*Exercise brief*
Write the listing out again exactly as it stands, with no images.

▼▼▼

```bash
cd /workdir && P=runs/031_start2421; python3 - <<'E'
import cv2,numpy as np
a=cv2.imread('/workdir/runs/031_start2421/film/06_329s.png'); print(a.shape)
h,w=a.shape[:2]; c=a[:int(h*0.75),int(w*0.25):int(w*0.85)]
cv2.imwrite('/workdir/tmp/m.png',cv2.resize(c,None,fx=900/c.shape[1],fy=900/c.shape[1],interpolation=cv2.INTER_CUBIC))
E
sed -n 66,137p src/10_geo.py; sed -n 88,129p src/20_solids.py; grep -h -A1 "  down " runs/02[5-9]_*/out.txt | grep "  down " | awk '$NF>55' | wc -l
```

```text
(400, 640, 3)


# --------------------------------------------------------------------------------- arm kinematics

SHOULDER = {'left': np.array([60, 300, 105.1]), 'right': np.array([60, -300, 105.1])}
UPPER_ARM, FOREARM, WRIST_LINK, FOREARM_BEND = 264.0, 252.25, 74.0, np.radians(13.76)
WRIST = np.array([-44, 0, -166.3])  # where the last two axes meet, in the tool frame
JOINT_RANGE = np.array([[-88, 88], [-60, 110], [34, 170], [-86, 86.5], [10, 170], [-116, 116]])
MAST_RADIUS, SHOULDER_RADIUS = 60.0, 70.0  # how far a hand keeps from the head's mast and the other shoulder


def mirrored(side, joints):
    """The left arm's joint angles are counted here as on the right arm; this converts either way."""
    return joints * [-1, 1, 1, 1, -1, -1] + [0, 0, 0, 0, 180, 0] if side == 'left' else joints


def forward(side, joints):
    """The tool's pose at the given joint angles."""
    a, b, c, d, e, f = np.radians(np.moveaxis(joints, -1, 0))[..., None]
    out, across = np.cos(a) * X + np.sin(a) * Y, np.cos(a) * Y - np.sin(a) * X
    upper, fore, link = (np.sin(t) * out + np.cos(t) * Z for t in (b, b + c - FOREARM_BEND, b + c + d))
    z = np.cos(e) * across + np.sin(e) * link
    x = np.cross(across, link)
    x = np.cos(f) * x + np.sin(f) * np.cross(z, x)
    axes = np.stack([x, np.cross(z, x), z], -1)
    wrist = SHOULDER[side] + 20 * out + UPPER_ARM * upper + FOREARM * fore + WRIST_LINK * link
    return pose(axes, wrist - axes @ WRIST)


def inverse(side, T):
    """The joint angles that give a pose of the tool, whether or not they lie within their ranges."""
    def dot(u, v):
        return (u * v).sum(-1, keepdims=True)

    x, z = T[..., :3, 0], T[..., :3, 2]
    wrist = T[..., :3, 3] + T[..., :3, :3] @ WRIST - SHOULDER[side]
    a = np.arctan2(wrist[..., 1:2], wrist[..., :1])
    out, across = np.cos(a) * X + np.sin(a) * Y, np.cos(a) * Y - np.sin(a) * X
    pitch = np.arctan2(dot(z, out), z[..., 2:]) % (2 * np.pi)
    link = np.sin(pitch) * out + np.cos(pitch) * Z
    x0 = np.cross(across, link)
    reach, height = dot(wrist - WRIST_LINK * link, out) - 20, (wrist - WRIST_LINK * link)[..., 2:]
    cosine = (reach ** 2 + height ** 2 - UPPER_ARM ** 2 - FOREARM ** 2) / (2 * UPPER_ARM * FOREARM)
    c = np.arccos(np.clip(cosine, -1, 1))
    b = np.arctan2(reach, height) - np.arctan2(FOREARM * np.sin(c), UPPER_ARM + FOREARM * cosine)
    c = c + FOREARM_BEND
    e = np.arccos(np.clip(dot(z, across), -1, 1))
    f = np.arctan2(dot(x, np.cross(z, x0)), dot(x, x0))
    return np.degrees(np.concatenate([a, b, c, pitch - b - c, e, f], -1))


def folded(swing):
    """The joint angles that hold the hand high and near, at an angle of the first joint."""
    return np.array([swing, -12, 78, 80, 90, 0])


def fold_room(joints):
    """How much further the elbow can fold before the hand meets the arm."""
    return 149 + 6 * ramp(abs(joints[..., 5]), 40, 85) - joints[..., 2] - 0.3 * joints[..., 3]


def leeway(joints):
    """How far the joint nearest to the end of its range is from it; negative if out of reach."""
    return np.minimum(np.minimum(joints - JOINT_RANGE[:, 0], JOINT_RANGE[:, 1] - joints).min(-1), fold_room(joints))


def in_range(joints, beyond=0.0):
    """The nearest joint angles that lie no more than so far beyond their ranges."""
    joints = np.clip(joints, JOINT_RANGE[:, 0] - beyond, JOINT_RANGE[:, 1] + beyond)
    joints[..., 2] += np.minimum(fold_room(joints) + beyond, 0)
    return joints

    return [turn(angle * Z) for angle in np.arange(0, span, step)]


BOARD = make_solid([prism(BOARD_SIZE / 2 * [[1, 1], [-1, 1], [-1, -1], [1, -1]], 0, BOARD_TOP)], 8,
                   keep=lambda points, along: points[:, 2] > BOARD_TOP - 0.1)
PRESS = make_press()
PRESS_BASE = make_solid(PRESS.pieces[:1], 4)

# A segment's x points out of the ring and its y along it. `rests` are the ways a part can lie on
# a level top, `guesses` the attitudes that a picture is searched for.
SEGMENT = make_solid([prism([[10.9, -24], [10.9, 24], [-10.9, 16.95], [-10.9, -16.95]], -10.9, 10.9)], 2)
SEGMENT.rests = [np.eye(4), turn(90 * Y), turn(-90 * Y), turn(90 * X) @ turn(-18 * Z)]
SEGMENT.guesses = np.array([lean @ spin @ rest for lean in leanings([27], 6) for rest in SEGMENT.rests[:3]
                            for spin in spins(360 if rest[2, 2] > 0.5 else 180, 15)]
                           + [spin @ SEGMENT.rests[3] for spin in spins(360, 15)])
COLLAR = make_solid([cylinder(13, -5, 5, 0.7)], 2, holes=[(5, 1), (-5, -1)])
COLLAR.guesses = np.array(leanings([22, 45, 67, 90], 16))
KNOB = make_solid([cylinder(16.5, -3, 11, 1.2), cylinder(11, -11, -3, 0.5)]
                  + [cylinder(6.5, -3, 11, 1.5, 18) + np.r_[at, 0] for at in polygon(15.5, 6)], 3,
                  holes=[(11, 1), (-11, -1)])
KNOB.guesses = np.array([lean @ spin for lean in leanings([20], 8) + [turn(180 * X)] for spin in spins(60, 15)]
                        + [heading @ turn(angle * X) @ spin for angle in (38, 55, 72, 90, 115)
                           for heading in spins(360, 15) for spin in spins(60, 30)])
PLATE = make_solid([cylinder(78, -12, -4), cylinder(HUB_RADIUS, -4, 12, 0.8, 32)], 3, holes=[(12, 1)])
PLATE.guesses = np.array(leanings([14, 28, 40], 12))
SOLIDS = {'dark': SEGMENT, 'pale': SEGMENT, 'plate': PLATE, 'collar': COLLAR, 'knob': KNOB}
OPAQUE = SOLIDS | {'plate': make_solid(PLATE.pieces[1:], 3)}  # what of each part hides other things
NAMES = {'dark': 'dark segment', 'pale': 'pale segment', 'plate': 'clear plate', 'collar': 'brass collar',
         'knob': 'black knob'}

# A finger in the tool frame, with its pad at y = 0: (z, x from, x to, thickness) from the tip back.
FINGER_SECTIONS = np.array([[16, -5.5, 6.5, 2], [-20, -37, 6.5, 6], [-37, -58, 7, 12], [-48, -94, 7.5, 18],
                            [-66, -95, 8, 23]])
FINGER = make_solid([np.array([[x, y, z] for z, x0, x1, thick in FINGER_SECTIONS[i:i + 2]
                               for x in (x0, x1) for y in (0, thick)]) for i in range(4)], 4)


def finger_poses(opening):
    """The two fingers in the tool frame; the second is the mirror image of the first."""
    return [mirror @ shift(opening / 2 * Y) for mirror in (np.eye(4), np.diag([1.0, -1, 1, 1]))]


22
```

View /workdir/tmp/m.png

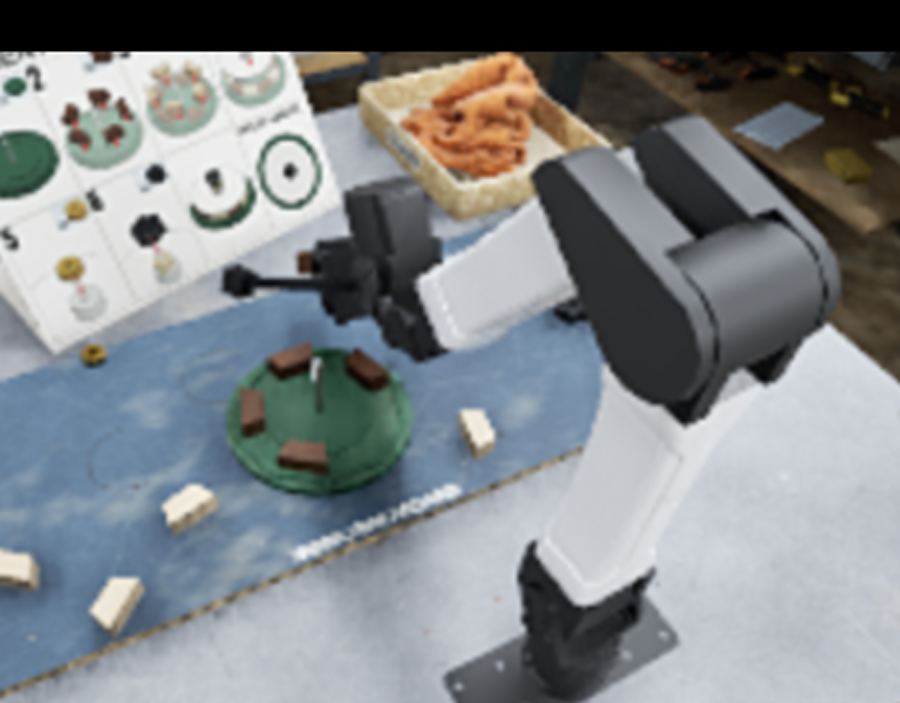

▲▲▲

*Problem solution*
```bash
cd /workdir && P=runs/031_start2421; python3 - <<'E'
import cv2,numpy as np
a=cv2.imread('/workdir/runs/031_start2421/film/06_329s.png'); print(a.shape)
h,w=a.shape[:2]; c=a[:int(h*0.75),int(w*0.25):int(w*0.85)]
cv2.imwrite('/workdir/tmp/m.png',cv2.resize(c,None,fx=900/c.shape[1],fy=900/c.shape[1],interpolation=cv2.INTER_CUBIC))
E
sed -n 66,137p src/10_geo.py; sed -n 88,129p src/20_solids.py; grep -h -A1 "  down " runs/02[5-9]_*/out.txt | grep "  down " | awk '$NF>55' | wc -l
```

```text
(400, 640, 3)


# --------------------------------------------------------------------------------- arm kinematics

SHOULDER = {'left': np.array([60, 300, 105.1]), 'right': np.array([60, -300, 105.1])}
UPPER_ARM, FOREARM, WRIST_LINK, FOREARM_BEND = 264.0, 252.25, 74.0, np.radians(13.76)
WRIST = np.array([-44, 0, -166.3])  # where the last two axes meet, in the tool frame
JOINT_RANGE = np.array([[-88, 88], [-60, 110], [34, 170], [-86, 86.5], [10, 170], [-116, 116]])
MAST_RADIUS, SHOULDER_RADIUS = 60.0, 70.0  # how far a hand keeps from the head's mast and the other shoulder


def mirrored(side, joints):
    """The left arm's joint angles are counted here as on the right arm; this converts either way."""
    return joints * [-1, 1, 1, 1, -1, -1] + [0, 0, 0, 0, 180, 0] if side == 'left' else joints


def forward(side, joints):
    """The tool's pose at the given joint angles."""
    a, b, c, d, e, f = np.radians(np.moveaxis(joints, -1, 0))[..., None]
    out, across = np.cos(a) * X + np.sin(a) * Y, np.cos(a) * Y - np.sin(a) * X
    upper, fore, link = (np.sin(t) * out + np.cos(t) * Z for t in (b, b + c - FOREARM_BEND, b + c + d))
    z = np.cos(e) * across + np.sin(e) * link
    x = np.cross(across, link)
    x = np.cos(f) * x + np.sin(f) * np.cross(z, x)
    axes = np.stack([x, np.cross(z, x), z], -1)
    wrist = SHOULDER[side] + 20 * out + UPPER_ARM * upper + FOREARM * fore + WRIST_LINK * link
    return pose(axes, wrist - axes @ WRIST)


def inverse(side, T):
    """The joint angles that give a pose of the tool, whether or not they lie within their ranges."""
    def dot(u, v):
        return (u * v).sum(-1, keepdims=True)

    x, z = T[..., :3, 0], T[..., :3, 2]
    wrist = T[..., :3, 3] + T[..., :3, :3] @ WRIST - SHOULDER[side]
    a = np.arctan2(wrist[..., 1:2], wrist[..., :1])
    out, across = np.cos(a) * X + np.sin(a) * Y, np.cos(a) * Y - np.sin(a) * X
    pitch = np.arctan2(dot(z, out), z[..., 2:]) % (2 * np.pi)
    link = np.sin(pitch) * out + np.cos(pitch) * Z
    x0 = np.cross(across, link)
    reach, height = dot(wrist - WRIST_LINK * link, out) - 20, (wrist - WRIST_LINK * link)[..., 2:]
    cosine = (reach ** 2 + height ** 2 - UPPER_ARM ** 2 - FOREARM ** 2) / (2 * UPPER_ARM * FOREARM)
    c = np.arccos(np.clip(cosine, -1, 1))
    b = np.arctan2(reach, height) - np.arctan2(FOREARM * np.sin(c), UPPER_ARM + FOREARM * cosine)
    c = c + FOREARM_BEND
    e = np.arccos(np.clip(dot(z, across), -1, 1))
    f = np.arctan2(dot(x, np.cross(z, x0)), dot(x, x0))
    return np.degrees(np.concatenate([a, b, c, pitch - b - c, e, f], -1))


def folded(swing):
    """The joint angles that hold the hand high and near, at an angle of the first joint."""
    return np.array([swing, -12, 78, 80, 90, 0])


def fold_room(joints):
    """How much further the elbow can fold before the hand meets the arm."""
    return 149 + 6 * ramp(abs(joints[..., 5]), 40, 85) - joints[..., 2] - 0.3 * joints[..., 3]


def leeway(joints):
    """How far the joint nearest to the end of its range is from it; negative if out of reach."""
    return np.minimum(np.minimum(joints - JOINT_RANGE[:, 0], JOINT_RANGE[:, 1] - joints).min(-1), fold_room(joints))


def in_range(joints, beyond=0.0):
    """The nearest joint angles that lie no more than so far beyond their ranges."""
    joints = np.clip(joints, JOINT_RANGE[:, 0] - beyond, JOINT_RANGE[:, 1] + beyond)
    joints[..., 2] += np.minimum(fold_room(joints) + beyond, 0)
    return joints

    return [turn(angle * Z) for angle in np.arange(0, span, step)]


BOARD = make_solid([prism(BOARD_SIZE / 2 * [[1, 1], [-1, 1], [-1, -1], [1, -1]], 0, BOARD_TOP)], 8,
                   keep=lambda points, along: points[:, 2] > BOARD_TOP - 0.1)
PRESS = make_press()
PRESS_BASE = make_solid(PRESS.pieces[:1], 4)

# A segment's x points out of the ring and its y along it. `rests` are the ways a part can lie on
# a level top, `guesses` the attitudes that a picture is searched for.
SEGMENT = make_solid([prism([[10.9, -24], [10.9, 24], [-10.9, 16.95], [-10.9, -16.95]], -10.9, 10.9)], 2)
SEGMENT.rests = [np.eye(4), turn(90 * Y), turn(-90 * Y), turn(90 * X) @ turn(-18 * Z)]
SEGMENT.guesses = np.array([lean @ spin @ rest for lean in leanings([27], 6) for rest in SEGMENT.rests[:3]
                            for spin in spins(360 if rest[2, 2] > 0.5 else 180, 15)]
                           + [spin @ SEGMENT.rests[3] for spin in spins(360, 15)])
COLLAR = make_solid([cylinder(13, -5, 5, 0.7)], 2, holes=[(5, 1), (-5, -1)])
COLLAR.guesses = np.array(leanings([22, 45, 67, 90], 16))
KNOB = make_solid([cylinder(16.5, -3, 11, 1.2), cylinder(11, -11, -3, 0.5)]
                  + [cylinder(6.5, -3, 11, 1.5, 18) + np.r_[at, 0] for at in polygon(15.5, 6)], 3,
                  holes=[(11, 1), (-11, -1)])
KNOB.guesses = np.array([lean @ spin for lean in leanings([20], 8) + [turn(180 * X)] for spin in spins(60, 15)]
                        + [heading @ turn(angle * X) @ spin for angle in (38, 55, 72, 90, 115)
                           for heading in spins(360, 15) for spin in spins(60, 30)])
PLATE = make_solid([cylinder(78, -12, -4), cylinder(HUB_RADIUS, -4, 12, 0.8, 32)], 3, holes=[(12, 1)])
PLATE.guesses = np.array(leanings([14, 28, 40], 12))
SOLIDS = {'dark': SEGMENT, 'pale': SEGMENT, 'plate': PLATE, 'collar': COLLAR, 'knob': KNOB}
OPAQUE = SOLIDS | {'plate': make_solid(PLATE.pieces[1:], 3)}  # what of each part hides other things
NAMES = {'dark': 'dark segment', 'pale': 'pale segment', 'plate': 'clear plate', 'collar': 'brass collar',
         'knob': 'black knob'}

# A finger in the tool frame, with its pad at y = 0: (z, x from, x to, thickness) from the tip back.
FINGER_SECTIONS = np.array([[16, -5.5, 6.5, 2], [-20, -37, 6.5, 6], [-37, -58, 7, 12], [-48, -94, 7.5, 18],
                            [-66, -95, 8, 23]])
FINGER = make_solid([np.array([[x, y, z] for z, x0, x1, thick in FINGER_SECTIONS[i:i + 2]
                               for x in (x0, x1) for y in (0, thick)]) for i in range(4)], 4)


def finger_poses(opening):
    """The two fingers in the tool frame; the second is the mirror image of the first."""
    return [mirror @ shift(opening / 2 * Y) for mirror in (np.eye(4), np.diag([1.0, -1, 1, 1]))]


22
```

View /workdir/tmp/m.png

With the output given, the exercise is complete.